Seguì una pausa di silenzio, che nessuno dei due mostrò di voler interrompere. Poi Margareth fece cenno ad un cameriere che in quel momento passava accanto al loro tavolo. Dopo l’ordinazione, Margareth sciolse per prima quel silenzio, chiedendogli:
“Allora, cosa volevi dirmi?”
Jeff sembrò esitare, come se non riuscisse a trovare le parole giuste per iniziare. Poi, disse con decisione:
“Desidero parlarti di una cosa. Per la verità, questa cosa volevo dirtela già da tempo, senza però mai riuscirci, anche perché nel tuo ufficio, quando io inizio a parlare non sono mai sicuro di poter finire, o perché squilla il telefono, o perché entra un collega, o altro…”
“Hai ragione. Ora capisco anche il perché di questo appuntamento. Bene; ora però posso ascoltarti”, replicò Margareth.
Jeff si agitò un poco sulla sedia, come se ora non riuscisse più a trovare la maniera giusta per parlare. Poi, però, con un gesto risoluto, si erse con il busto, e si sporse leggermente in avanti verso lei. Ora il suo tono era deciso, calmo, risoluto.

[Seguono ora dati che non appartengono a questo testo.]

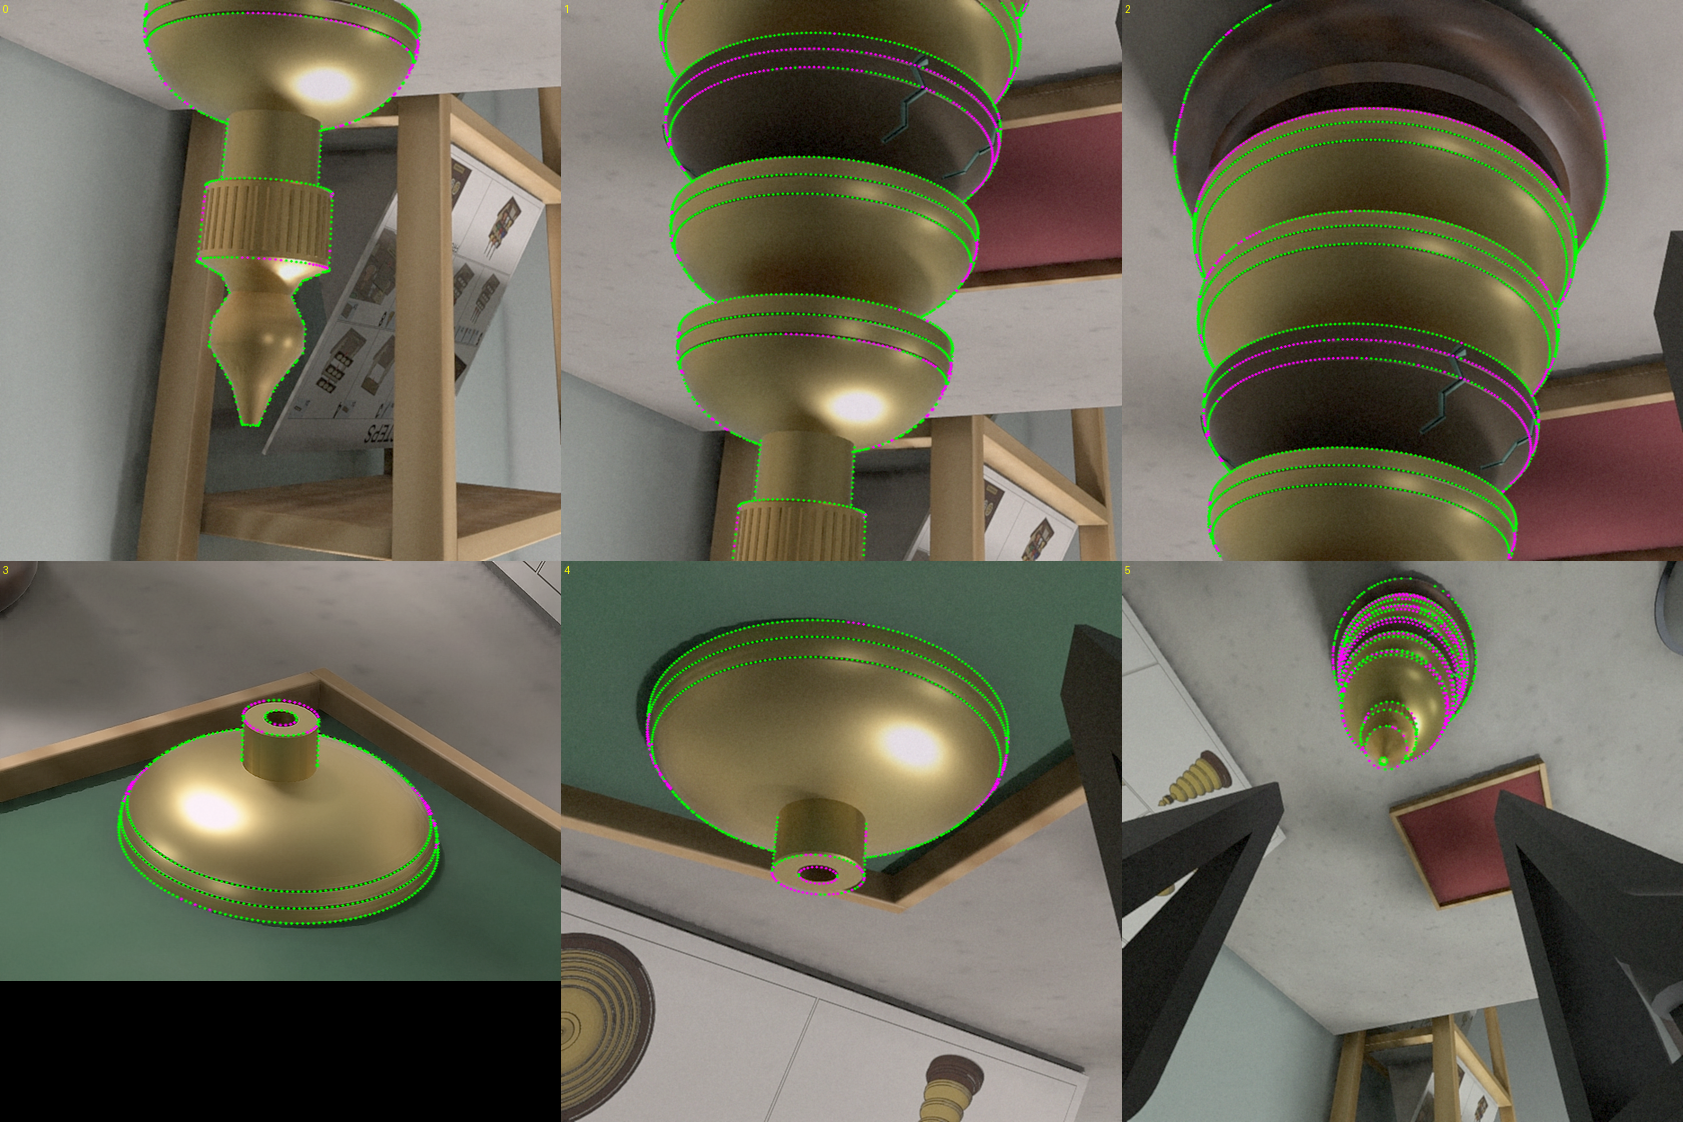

“Margareth, – disse – ci conosciamo da vari anni, durante i quali ci siamo incontrati nel tuo ufficio, tu come mia consulente finanziaria ed io come tuo cliente, per discutere ovviamente di titoli, di occasioni, di guadagni, di perdite, di acquistare, di vendere, tutte belle cose, ma piuttosto aride, e penso che proprio per contrastare quest’aridità, soprattutto grazie alla tua sensibilità ed intelligenza, abbiamo parlato talvolta anche un poco di noi, dei nostri fatti e sentimenti umani, ovviamente nei limiti di una reciproca privacy. Poi io ho preso l’abitudine di condividere con te fatti e tendenze del mercato finanziario, inviandoti tramite @mail, dei report su news e dati di carattere finanziario, quelli che io a volte definivo anche con il termine ‘aggiornamenti’ nell’oggetto della email”.
“Certo che no! Scusami se non vado subito al fatto, ma il contrario potrebbe essere per me talmente distruttivo che rimpiangerei amaramente di aver preso con te questo appuntamento e di aver parlato del mio problema: a che servirebbe il parlare, se non chiarisce e non risolve quel problema, o se – peggio ancora! – lo accrescesse penosamente?”
A questo punto, Jeff s’ interruppe, e stette un poco in silenzio, che Margareth a sua volta interruppe esclamando: “Si, è così! Ma non è certo questo che volevi dirmi!”.
Margareth non disse nulla, e aspettò che Jeff concludesse.
Seguì una lunga pausa, durante la quale fu evidente lo sforzo di concentrazione di Jeff per fare chiarezza con le parole giuste.
Poi, con leggera esitazione, continuò: “Ti dico dunque per la prima volta quello che tu già sai, e che cioè mi sei piaciuta fin dall’ inizio. Ma, considerati i molti anni che ho più di te, non ho mai pensato di prendere alcuna iniziativa per un concreto approccio. I comuni limiti e le regole del vivere normale sono chiari anche per me.”
… ancora una pausa, la più importante, perché creava spazio per la domanda che Jeff, scommettendo sulla intelligenza e sensibilità di Margareth, aspettava arrivasse, proprio come chi, avendo visto nel cielo in tempesta il saettare di un lampo, ne attende il tuono.
E Margareth riempì quella pausa esclamando: “Ma, allora, non capisco: cosa vuoi da me?”
“Essere semplicemente amici”, rispose Jeff, “ecco quello che voglio!”
“Ma noi due siamo già amici …!”, replicò prontamente Margareth.
“No, ti sbagli. I veri amici si frequentano.”
“Ma questo è impossibile!”, replicò Margareth. “Abbiamo entrambi i nostri binari”.
“I binari! Quali binari? Noi non siamo treni. Non abbiamo binari, ma sentimenti, ideali, aspirazioni, passioni. E poi, anche i treni a volte deragliano, e allora perché non possiamo deragliare anche noi, se il deragliare ci fa conquistare un poco di felicità e serenità in questo mondo dove si parla di soldi, ancora di soldi, e poi ancora e dannatamente sempre di soldi!”
Un commensale nella sala si voltò verso di loro, e Jeff si rese conto di essersi un poco lasciato andare. Quando il commensale distolse lo sguardo, aggiunse lentamente, con voce sommessa: “Una volta ho letto che un uomo ed una donna, che vivono in posti diversi, si vedono una volta all’anno, da tanti anni, e la cosa continua tranquillamente e felicemente”.
Detto ciò, Jeff tacque. Non voleva né sapeva aggiungere altro.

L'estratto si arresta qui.